После "Зорь..." зрители выходят из Театра на Таганке на мирные московские улицы в молчании. Они словно сберегают в душе чувство, которое лучше всего передать словами "нравственное потрясение". Они встретились с искусством, в котором в полную силу раскрылось созидательное трагическое начало и, надо думать, долго не забудут этой встречи...
Театр проверяет день нынешний днем минувшим и в более широком плане. Так, например, театр "Современник" попытался проследить историческую преемственность революционных традиций в России, обратившись к пьесам "Декабристы" Л. Зорина, "Народовольцы" А. Свободина, "Большевики" М. Шатрова. Эта своеобразная трилогия построена на свидетельствах очевидцев, мемуарах, исторических материалах и тем самым вызывает у зрителя особенное доверие своей документальной правдивостью.
* * *
Думаю, что не ошибусь, если скажу, что творчество московских театров на протяжении последних лет было отмечено не только стремлением продолжить традиции прошлого, но и разнообразно отразить современную жизнь, расширить круг тем и жанров, доступных театру.

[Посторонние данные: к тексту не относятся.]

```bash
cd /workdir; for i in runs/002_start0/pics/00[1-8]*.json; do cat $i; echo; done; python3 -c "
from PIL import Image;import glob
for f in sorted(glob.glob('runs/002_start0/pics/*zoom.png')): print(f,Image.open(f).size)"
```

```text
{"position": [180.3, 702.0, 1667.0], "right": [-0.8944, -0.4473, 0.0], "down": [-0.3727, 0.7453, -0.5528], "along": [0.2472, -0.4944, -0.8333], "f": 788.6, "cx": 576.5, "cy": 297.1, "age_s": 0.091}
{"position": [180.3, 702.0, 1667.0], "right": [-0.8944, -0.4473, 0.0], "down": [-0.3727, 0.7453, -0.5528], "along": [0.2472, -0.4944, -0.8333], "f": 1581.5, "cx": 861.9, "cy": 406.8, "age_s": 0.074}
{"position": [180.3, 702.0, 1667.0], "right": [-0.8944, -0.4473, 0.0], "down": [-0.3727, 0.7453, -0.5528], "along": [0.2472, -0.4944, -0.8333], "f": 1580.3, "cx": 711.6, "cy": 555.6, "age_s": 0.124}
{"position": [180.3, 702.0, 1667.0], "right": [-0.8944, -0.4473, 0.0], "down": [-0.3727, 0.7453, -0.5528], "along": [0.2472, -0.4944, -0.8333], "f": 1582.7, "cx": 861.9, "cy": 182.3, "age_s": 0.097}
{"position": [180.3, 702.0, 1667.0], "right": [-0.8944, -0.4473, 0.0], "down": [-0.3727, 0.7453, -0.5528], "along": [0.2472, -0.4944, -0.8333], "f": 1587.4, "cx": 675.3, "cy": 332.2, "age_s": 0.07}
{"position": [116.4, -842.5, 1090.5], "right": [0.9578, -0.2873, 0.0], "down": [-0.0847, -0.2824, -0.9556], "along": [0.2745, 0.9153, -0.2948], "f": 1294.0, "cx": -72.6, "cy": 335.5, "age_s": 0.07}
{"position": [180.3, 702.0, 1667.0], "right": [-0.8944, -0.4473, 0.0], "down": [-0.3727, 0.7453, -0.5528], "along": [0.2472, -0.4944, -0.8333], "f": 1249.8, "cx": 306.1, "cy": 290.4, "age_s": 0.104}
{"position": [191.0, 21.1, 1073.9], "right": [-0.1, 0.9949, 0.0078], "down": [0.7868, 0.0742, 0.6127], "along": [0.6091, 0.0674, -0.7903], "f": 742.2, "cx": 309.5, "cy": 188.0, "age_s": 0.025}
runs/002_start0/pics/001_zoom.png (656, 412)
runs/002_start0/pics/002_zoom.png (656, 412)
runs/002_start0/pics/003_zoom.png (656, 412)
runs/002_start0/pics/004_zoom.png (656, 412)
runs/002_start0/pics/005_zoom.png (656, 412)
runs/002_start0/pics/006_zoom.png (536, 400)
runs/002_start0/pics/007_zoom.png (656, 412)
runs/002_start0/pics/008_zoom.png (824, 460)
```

Обратимся к спектаклям, непосредственно отразившим современную действительность, сегодняшние ее процессы. В лучших из них театр стремится всесторонне раскрыть жизнь сегодняшнего человека, обогатить своего зрителя высоким представлением о ценности человеческой личности, пониманием неповторимости индивидуального мира человека, сложности его духовной жизни.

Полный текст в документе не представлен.